What will happen to Louis and Claudia in Interview With The Vampire season 2?
As for what comes next, season 1 ends with Louis and his vampire “daughter” Claudia leaving Lestat behind and heading to Europe. Another great twist the show added was casting Black actors to play both Louis and Claudia, which allowed the writers to explore the racial dynamic of early 20th Century America. That will continue as the two travel onward.
“t follows you wherever you go, because we don’t live in a world that is post-racial,” Anderson said. “Wherever we find Louis, it’s going to be a part of his story. It’s going to be a part of his existence and his daily life. I mean, it is in Dubai, you don’t really see it, but I think there’s something very interesting about this Black man living up in a tower in Dubai.”
"Honestly, I’m not being secretive, I don’t know yet exactly what is going to be explored in season two, but I always find this thing really interesting about European sensibilities at a certain time. Like James Baldwin going over to Paris to escape racism in America.
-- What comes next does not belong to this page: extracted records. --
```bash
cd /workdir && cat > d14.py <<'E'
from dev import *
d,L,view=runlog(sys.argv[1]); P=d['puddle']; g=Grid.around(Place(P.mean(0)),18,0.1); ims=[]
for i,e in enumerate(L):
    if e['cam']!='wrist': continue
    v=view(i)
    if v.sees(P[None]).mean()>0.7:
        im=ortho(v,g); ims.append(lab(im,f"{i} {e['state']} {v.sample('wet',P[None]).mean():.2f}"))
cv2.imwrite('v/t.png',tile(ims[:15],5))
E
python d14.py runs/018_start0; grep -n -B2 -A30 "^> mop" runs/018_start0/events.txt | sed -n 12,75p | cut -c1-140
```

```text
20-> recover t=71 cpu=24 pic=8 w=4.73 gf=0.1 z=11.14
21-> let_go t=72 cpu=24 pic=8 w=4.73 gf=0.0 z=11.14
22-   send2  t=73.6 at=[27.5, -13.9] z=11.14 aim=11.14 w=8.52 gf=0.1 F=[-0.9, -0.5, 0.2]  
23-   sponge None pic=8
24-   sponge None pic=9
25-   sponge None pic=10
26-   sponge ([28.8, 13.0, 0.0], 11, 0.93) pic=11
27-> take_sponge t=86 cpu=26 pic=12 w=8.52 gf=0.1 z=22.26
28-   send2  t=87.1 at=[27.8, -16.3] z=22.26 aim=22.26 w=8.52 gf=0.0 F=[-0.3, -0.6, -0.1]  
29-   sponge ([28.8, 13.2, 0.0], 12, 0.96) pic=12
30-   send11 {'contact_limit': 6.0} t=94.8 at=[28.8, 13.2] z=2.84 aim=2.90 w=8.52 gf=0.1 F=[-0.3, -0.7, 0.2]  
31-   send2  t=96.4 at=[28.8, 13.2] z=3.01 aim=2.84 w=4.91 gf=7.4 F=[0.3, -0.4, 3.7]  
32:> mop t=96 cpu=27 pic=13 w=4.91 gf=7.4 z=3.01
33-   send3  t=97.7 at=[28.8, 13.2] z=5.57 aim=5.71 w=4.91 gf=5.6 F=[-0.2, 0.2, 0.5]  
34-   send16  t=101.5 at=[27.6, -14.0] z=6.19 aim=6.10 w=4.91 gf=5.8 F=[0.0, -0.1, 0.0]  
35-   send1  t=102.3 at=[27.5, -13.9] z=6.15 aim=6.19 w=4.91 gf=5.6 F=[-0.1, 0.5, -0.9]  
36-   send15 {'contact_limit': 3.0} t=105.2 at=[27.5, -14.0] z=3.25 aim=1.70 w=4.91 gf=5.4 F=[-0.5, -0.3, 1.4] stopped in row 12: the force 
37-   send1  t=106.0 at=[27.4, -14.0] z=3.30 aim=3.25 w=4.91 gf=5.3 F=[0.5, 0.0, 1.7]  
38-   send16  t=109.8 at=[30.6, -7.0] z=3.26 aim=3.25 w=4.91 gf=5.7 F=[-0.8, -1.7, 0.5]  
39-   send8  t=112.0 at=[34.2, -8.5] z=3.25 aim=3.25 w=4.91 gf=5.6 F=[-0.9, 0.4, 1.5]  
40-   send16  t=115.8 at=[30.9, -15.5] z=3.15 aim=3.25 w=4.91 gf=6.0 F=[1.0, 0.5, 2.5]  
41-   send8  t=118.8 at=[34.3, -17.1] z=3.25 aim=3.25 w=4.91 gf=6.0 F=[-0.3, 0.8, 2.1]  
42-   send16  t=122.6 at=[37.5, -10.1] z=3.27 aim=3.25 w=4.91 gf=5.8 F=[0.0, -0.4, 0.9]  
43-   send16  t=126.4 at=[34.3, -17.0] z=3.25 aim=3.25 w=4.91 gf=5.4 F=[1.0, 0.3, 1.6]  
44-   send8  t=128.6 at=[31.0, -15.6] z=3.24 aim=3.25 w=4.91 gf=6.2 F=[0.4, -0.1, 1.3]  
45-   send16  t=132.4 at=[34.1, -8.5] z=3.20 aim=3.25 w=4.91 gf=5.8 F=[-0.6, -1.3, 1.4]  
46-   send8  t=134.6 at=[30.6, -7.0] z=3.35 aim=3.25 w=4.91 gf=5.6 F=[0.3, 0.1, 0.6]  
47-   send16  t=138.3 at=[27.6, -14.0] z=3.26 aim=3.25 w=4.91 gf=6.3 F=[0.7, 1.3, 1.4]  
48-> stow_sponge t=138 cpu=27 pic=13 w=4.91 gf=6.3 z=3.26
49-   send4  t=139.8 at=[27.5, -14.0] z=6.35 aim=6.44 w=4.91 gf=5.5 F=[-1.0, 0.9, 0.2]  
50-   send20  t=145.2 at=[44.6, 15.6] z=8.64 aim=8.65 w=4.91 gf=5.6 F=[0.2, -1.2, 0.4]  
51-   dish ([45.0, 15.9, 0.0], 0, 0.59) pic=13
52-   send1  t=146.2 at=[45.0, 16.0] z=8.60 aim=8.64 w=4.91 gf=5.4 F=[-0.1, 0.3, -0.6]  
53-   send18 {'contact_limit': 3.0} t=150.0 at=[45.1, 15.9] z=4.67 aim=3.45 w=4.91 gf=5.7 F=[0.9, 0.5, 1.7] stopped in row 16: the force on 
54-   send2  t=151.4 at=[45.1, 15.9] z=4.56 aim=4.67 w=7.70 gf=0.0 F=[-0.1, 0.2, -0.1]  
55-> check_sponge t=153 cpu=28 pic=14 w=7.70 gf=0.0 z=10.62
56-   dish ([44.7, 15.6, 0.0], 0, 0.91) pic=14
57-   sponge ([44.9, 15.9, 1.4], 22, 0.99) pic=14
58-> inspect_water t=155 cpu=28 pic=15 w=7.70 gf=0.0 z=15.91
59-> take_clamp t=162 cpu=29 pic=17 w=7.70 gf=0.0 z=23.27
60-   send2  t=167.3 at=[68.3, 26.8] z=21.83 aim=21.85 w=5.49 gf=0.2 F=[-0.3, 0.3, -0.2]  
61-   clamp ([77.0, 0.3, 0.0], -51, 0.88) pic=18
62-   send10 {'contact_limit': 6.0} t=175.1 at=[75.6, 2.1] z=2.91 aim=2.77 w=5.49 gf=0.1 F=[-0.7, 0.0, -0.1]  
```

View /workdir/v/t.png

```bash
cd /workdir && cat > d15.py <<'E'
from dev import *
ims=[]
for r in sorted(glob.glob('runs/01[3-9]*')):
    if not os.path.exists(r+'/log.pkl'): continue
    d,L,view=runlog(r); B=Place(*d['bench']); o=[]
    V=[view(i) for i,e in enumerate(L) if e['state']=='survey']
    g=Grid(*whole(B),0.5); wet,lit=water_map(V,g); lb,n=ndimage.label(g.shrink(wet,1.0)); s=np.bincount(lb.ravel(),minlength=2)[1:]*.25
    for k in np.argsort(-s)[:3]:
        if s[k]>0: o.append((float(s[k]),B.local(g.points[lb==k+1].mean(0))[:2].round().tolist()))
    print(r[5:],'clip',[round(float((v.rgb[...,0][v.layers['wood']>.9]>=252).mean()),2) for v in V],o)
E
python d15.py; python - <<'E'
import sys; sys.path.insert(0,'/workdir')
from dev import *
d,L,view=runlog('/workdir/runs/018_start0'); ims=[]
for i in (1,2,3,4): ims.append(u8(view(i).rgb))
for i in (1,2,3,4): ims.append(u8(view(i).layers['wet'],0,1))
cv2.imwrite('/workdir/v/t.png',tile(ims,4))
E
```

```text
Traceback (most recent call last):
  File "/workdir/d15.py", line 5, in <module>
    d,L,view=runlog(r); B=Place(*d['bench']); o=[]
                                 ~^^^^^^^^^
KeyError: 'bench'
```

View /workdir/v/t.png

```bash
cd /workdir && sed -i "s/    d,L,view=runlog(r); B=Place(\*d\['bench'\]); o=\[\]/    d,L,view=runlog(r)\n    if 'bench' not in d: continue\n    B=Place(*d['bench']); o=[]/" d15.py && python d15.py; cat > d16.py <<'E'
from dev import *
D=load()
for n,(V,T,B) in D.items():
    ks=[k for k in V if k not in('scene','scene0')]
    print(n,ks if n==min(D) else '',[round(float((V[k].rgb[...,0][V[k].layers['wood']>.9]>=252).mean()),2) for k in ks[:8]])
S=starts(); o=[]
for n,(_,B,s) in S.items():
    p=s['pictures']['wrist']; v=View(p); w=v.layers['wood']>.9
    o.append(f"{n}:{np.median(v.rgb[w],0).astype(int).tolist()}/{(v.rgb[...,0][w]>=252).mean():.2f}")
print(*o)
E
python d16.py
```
This idea that Paris was this really welcoming place for Black people, particularly African-Americans. It would be interesting to see what we do with that. I think in a lot of cases it wasn’t necessarily true. It just wasn’t as awful as it was in America at that time."
And then there’s what happens after the interview is done and Daniel Malloy publishes a book about Louis’ life. Other vampires will not be happy about it; by sharing so much information about them, it’s possible that Louis is signing his own death warrant.
“I don’t think that Louis is being nihilistic or that he’s feeling suicidal,” Anderson said. “He’s in a period of trying to figure out who he was, what his imprint on his life and everybody within it was. But in doing that, he’s going to bring a lot of heat because the other vampires are not going to be very happy about it. I think that specific line is less about Louis feeling suicidal, and more about the vampires will come for him if this book is published. He’s taking a massive risk in sharing this stuff and confiding his life to somebody.”
The second season of Interview With The Vampire will wrap up the story from Rice’s book. But AMC has big plans for its “Immortal Universe,” so I don’t think it will be the end.